Tuesday, April 13, 2021

Did you know Steve McQueen spoke fluent Spanish?

 

I didn't know either, but here he is with Dustin Hoffman, fluent to the last 'Hola'. It reminded of today's 126th anniversay of Alfred Dreyfus's imprisonment on Devils Island after he had been accused of selling military secrets to Germany and convicted in an irregular trial against a backdrop of anti-Semitism.

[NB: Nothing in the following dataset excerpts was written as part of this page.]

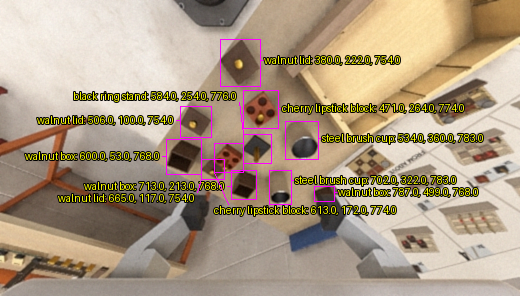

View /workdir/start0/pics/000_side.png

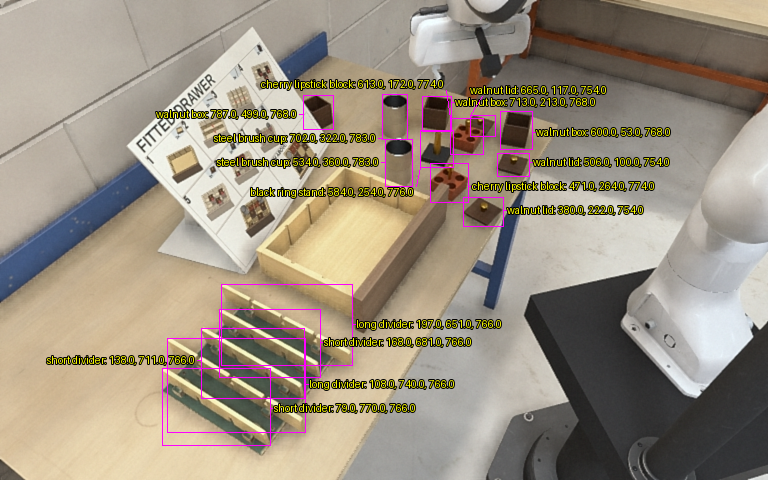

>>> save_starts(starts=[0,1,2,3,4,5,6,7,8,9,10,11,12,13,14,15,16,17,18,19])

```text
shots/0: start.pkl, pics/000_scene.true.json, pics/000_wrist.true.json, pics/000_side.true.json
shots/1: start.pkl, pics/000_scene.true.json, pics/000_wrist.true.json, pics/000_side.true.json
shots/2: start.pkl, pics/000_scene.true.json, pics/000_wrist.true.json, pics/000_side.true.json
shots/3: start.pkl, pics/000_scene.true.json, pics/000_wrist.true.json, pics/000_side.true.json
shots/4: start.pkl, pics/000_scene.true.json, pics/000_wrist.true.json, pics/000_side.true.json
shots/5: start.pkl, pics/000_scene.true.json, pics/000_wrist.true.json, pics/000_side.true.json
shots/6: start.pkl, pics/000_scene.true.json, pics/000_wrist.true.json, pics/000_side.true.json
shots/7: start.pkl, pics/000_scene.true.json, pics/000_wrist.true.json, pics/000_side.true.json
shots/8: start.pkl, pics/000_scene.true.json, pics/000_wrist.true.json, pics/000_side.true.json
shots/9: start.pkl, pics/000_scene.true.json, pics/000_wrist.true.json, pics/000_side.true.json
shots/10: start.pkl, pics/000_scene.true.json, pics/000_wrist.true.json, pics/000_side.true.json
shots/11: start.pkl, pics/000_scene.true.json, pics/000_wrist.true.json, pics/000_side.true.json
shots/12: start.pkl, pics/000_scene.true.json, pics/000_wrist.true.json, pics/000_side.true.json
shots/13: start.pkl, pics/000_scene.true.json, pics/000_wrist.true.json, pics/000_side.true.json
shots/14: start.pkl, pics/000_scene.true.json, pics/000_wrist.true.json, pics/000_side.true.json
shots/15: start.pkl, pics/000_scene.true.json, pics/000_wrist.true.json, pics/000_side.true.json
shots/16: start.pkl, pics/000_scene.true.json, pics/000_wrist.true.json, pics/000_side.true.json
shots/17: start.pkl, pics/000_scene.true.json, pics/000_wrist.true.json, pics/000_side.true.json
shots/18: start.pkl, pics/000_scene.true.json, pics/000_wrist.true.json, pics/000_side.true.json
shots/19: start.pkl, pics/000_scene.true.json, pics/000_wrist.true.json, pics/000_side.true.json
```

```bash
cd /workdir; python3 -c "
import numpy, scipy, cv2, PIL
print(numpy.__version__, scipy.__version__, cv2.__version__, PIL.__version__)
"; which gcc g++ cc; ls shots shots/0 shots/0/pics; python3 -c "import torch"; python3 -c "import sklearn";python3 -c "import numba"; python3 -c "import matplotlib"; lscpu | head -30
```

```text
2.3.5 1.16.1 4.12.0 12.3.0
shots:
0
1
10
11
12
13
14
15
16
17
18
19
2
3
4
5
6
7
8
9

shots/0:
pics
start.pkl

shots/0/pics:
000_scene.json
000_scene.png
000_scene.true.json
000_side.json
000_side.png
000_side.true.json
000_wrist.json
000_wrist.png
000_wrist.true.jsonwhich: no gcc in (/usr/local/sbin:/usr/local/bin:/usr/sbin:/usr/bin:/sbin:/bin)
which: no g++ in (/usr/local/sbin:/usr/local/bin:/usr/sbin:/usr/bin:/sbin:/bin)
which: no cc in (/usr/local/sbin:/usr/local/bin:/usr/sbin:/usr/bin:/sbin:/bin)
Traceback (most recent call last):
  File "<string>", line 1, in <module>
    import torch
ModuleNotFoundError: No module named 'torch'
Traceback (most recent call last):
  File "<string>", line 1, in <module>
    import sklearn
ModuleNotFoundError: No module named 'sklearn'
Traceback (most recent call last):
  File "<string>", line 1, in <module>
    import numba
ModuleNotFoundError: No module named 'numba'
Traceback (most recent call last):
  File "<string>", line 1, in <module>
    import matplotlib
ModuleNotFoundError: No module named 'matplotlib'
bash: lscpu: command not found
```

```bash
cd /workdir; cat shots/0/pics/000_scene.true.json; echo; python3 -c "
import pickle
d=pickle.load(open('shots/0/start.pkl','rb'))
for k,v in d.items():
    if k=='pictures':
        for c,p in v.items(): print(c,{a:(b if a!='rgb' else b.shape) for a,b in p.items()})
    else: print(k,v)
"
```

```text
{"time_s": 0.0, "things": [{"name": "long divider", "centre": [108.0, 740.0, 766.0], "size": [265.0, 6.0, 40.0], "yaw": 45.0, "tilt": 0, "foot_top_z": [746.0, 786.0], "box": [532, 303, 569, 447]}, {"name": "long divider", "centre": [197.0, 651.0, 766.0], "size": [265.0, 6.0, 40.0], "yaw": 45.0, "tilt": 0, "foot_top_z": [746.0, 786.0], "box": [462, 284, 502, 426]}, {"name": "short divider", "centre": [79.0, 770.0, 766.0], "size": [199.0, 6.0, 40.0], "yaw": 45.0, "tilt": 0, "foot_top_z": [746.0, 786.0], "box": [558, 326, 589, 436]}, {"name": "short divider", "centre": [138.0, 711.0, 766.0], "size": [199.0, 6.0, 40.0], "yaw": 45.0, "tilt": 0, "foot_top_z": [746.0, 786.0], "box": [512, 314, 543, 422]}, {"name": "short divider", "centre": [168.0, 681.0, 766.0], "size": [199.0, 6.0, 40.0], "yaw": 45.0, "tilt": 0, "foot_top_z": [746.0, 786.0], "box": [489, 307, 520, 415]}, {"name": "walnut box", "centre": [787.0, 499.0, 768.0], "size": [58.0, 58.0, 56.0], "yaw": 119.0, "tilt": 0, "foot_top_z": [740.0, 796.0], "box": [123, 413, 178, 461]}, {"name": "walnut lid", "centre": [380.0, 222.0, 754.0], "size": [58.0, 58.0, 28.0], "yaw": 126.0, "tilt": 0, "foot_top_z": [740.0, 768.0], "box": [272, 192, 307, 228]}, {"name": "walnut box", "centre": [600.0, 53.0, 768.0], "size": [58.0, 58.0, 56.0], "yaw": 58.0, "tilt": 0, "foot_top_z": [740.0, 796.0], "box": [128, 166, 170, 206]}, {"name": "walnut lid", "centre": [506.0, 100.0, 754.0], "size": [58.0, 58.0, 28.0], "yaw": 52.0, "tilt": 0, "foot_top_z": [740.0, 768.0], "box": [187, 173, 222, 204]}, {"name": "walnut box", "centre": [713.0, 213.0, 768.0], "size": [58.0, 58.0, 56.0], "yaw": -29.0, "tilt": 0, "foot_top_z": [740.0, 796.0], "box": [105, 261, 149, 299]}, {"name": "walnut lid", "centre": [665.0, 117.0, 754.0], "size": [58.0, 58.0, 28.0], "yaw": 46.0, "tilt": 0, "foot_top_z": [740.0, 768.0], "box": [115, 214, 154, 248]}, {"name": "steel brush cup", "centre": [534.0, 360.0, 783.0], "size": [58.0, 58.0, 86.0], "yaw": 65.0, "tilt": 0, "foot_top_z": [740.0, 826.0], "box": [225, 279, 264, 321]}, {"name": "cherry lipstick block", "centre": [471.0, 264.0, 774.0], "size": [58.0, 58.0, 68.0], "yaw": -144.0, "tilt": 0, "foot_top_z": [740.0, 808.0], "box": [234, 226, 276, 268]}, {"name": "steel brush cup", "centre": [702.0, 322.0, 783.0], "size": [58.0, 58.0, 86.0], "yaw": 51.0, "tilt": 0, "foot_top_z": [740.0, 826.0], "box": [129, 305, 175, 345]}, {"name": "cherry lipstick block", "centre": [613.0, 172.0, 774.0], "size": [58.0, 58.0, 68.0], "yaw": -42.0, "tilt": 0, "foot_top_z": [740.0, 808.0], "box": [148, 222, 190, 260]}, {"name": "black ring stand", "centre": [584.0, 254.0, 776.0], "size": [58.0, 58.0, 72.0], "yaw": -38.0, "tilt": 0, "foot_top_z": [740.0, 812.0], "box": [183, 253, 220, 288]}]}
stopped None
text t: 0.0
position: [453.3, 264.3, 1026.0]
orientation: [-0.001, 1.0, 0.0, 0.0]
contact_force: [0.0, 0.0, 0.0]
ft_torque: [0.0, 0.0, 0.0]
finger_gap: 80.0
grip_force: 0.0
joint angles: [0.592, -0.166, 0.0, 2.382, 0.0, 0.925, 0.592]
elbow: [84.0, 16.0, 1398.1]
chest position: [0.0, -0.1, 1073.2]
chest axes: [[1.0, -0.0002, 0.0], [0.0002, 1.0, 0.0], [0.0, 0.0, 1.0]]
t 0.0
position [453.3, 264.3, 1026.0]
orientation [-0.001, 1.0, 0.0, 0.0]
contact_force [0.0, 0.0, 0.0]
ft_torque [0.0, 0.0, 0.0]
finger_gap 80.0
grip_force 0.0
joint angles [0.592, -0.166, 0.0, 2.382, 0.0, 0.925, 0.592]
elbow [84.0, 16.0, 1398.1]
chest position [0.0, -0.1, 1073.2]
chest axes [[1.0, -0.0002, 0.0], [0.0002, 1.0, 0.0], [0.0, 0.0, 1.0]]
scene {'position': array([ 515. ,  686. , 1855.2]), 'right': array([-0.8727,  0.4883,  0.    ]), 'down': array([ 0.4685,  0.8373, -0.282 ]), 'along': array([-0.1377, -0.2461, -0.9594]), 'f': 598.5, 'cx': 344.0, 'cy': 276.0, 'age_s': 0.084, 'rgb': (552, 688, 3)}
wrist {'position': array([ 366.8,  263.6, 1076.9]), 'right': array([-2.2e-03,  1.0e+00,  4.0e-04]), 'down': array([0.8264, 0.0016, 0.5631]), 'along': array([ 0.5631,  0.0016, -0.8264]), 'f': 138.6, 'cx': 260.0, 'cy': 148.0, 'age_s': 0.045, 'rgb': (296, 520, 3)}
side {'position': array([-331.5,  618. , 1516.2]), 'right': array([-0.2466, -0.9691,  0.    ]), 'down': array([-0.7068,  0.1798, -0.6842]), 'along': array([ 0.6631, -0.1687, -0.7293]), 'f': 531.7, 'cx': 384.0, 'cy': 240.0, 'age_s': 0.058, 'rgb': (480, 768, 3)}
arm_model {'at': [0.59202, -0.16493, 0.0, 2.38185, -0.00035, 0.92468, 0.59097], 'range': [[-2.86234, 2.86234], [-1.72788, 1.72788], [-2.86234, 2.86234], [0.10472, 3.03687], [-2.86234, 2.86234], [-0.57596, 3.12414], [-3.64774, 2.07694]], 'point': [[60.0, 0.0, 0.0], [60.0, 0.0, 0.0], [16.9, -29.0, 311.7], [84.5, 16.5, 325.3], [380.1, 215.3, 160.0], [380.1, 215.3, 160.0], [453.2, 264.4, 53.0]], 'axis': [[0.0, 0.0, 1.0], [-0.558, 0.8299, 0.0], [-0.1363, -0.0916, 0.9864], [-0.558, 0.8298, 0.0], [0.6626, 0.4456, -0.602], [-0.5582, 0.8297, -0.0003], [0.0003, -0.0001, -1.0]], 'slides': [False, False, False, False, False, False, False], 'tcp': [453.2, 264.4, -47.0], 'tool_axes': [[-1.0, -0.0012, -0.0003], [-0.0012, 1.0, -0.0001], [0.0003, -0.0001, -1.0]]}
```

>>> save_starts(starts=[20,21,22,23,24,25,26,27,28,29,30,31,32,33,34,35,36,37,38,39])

Papillon’s world-famous Devil's Island at "Îles du Salut" in French Guiana in South America are known in English as the Salvation Islands but they were anything but "salvation" for the prisoners sent there from the French mainland by Emperor Napoleon III and the subsequent French governments. This was the French smaller version of other more famous death camps. From 1852 to 1947, some 80,000 prisoners died from disease, inhumane conditions and the guillotine on these sad isles. So much for égalité, liberté and fraternité.

The three tiny former prison islands consist of Île du Diable, Île Royale and Île St Joseph, and thanks to shark-infested waters they were considered escape-proof enoug for political prisoners, including the French/Jewish Alfred Dreyfus, wrongly convicted of treason in 1894.

 

 

The most famous prisoner though was Henry Charrière, who became known for his epic tale of nine remarkable escapes from French Guiana’s infamous prison camps. Nicknamed Papillon (Butterfly) for a tattoo on his chest, Charrière claims that after being wrongly convicted of murder he escaped from Îles du Salut by floating toward the mainland on a sack full of coconuts and cut his way through harsh malarial jungles to flee towards freedom eastward. Papillon is portrayed by Steve McQueen in a 1973 Hollywood version of his life, also starring a young Dustin Hoffman in thick glasses.

As for both being fluent in Spanish, let's just say that this was the only full-length version of the movie I could find on YouTube. So learn some Spanish and enjoy!